Peanut Noodles with Seared Tempeh and Fried Shallots

July 24, 2017
3 Ratings
Photo by Julia Gartland
  • Serves 2 to 4
Author Notes

Take that package of instant ramen and throw away the soup flavoring (or stash it for another day). Instead, boil the noodles like pasta, then coat them in a tweak-able peanut sauce (fine-tune the levels of honey, Sriracha, and tamari to your taste, or squeeze of lime juice), and enjoy their chewy elasticity, sans soup. (If you haven't had instant ramen since teenage years, you can seek out fresh—and exceedingly delicious—ones.)

The tempeh is crisp outside, chewy within, and along with the earthy root vegetables, earthy and a tad bitter—a welcome contrast to the barely-sweet sauce. Peanuts offer crunch and salt, julienned ginger adds zing, and crispy shallots... well, we'd eat them by the palmful.

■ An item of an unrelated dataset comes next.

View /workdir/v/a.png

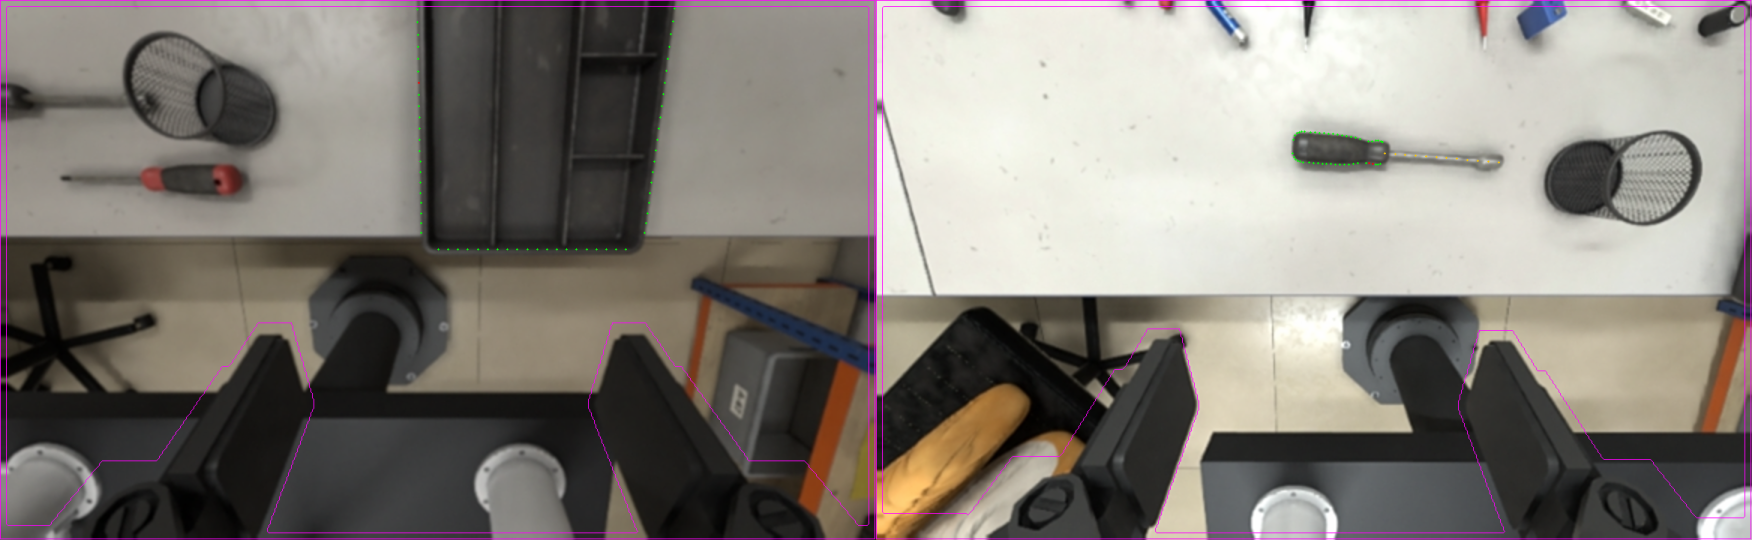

Because you'll need to put time into searing the tempeh (we do this in hot, neutral oil and a high-sided pan) and frying those shallots, don't cook the vegetables: Instead, slice them very thin, using a mandoline if you have one, and let them relax under the slick of peanut sauce.

The peanut sauce recipe is just barely adapted from Phoebe Lapine. —Sarah Jampel

What You'll Need
  • For the peanut sauce:
  • 1 inch piece fresh ginger, peeled and roughly chopped
  • 1 clove garlic, peeled
  • 1 tablespoon honey
  • 1 teaspoon Sriracha
  • 1/2 cup smooth peanut butter
  • 1/4 cup tamari or soy
  • 1 tablespoon rice vinegar
  • 1 tablespoon toasted sesame oil
  • 1 squeeze lime juice, or more to taste
  • For the noodle salad:
  • 8 ounces tempeh, cut into 1 to 1 1/2-inch cubes or triangles
  • Neutral oil, for cooking tempeh and shallots
  • 1 or 2 thinly sliced shallots
  • 13 to 16 ounces ramen noodles, cooked according to package instructions
  • An assortment of carrots, radishes, and beets, thinly sliced
  • Julienned ginger, for garnishing
  • Roasted, salted peanuts, roughly chopped, for garnishing
  1. For the peanut sauce:
  2. Combine all ingredients in a blender or food processor, pulsing until combined. Add 1/4 cup warm water and purée until smooth. Add more water if needed to reach a runny consistency, then taste and adjust seasonings.
  3. Sauce can be stored in the fridge for up to 2 weeks. Use it to marinate chicken, drizzled atop rice bowls, or as a dipping sauce for summer rolls.
  1. For the noodle salad:
  2. Sear the tempeh: Put a pan or wok over medium-high heat and coat the bottom with neutral oil. When the oil is hot, add the tempeh, being careful not to crowd the pan (work in batches if you need to). Salt the tempeh, then cook undisturbed for 3 to 4 minutes, until the bottoms are golden brown. Flip with a tong and cook, repeating until all the sides are golden brown. Remove to a plate and set aside.
  3. Fry the shallots. Place them in a pan of room temperature oil. Turn the heat up to high and watch the shallots bubble (first you'll see small bubbles, then more rapid ones will appear): That's the water evaporating off. Then lower the heat to medium. When the bubbles subside, it signifies that the moisture has cooked off the shallots (and they should look golden brown). Transfer the shallots to a paper towel-lined surface to cool completely; sprinkle with salt.
  4. To assemble your bowls, toss the cooked ramen with the peanut sauce, starting slowly. Mix in the shaved vegetables, then arrange the tempeh on top, followed by the julienned ginger, peanuts, and the fried shallots.